Authored by Katabella Roberts via The Epoch Times (emphasis ours),

A federal judge in Montana has ruled that parts of the state’s law preventing discrimination against individuals in health care settings based on their COVID-19 vaccination status are unconstitutional.

A nurse prepares a dose of a COVID-19 vaccine. (PA)

Republican-backed House Bill 702 was passed in 2021 by the Montana Legislature as an anti-discrimination measure and signed into law by Republican Gov. Greg Gianforte in May of that same year.

The bill banned employers from mandating that employees get vaccinated or share their vaccine status through an immunity passport.

In a 41-page ruling on Dec. 9, U.S. District Judge Donald Molloy stated that the law was unconstitutional as it applies to employers and employees of health care settings.

“No party questions the authority of the Montana Legislature and Governor to exercise their respective legislative or executive authority to enact or modify public health and anti-discrimination laws,” the lawsuit states. “Rather, the challenge, in this case, stems from an ostensibly purposed anti-discrimination statute and its incongruent impact on healthcare providers and patients, hospitals, nursing homes, doctor’s offices.”

Law Fails to Deal Specifically With COVID-19

State Attorney General Austin Knudsen and Department of Labor Commissioner Laurie Esau were named as defendants in the lawsuit.

The lawsuit goes on to state that the law passed in 2021 failed to distinguish between vaccines and did not deal specifically with COVID-19, instead encompassing “all vaccines whether for measles, mumps, rubella, tetanus, diphtheria, pertussis, hepatitis, or flu.”

This, in turn, plaintiffs argue, “caused critical concerns for health care providers whether hospitals, doctor’s offices or other medical facilities by limiting the ability of such providers to know the vaccination status of patients and employees.”

Plaintiffs also argue that the law “preemptively precludes health care providers and other employers from knowing the vaccination status of employees or patients if the employee or patient refuses to answer any inquiry about vaccination status or immunity passports.”

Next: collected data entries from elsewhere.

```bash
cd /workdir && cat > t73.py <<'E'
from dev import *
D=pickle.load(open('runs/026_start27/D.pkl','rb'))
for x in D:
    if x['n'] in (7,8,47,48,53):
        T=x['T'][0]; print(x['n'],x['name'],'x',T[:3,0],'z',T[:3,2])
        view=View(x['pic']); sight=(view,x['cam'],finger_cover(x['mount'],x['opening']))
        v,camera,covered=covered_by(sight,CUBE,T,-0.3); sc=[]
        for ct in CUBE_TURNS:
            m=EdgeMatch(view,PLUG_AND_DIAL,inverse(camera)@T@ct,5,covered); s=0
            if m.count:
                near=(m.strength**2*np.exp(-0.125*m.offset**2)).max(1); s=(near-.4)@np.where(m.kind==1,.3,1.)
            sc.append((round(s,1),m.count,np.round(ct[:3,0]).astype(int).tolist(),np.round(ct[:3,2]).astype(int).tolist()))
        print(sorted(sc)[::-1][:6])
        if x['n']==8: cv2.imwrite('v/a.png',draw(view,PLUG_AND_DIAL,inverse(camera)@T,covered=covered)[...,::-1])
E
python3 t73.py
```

That situation, for any number of reasons, creates untoward problems for healthcare providers of any description in trying to protect the environment where services to patients are rendered and to prevent the spread of diseases,” the lawsuit states.

The lawsuit argues that the law as it pertains to health care settings violated a string of laws.

In his ruling on Friday, Molloy said that plaintiffs had successfully argued that the law violated the Americans with Disabilities Act, the Occupational Safety and Health Act, and the Centers for Medicare and Medicaid Services regulations.

Specifically, he said, plaintiffs had successfully argued that the law was preempted by the federal Americans with Disabilities Act which requires employers to consider accommodation to create a safe work environment for workers, including employees who are immunocompromised.

‘A Win for All Montanans’

“Deprived by law of the ability to require vaccination or immunity status of an employee, a health care employer is not able to properly consider possible reasonable accommodations if an employee asks to limit his or her exposure to unvaccinated individuals,” wrote Molloy, a Clinton appointee.

The judge further noted that HB 702 “removes an essential tool from the health care provider’s toolbox to stop or minimize the risk of spreading vaccine-preventable disease.”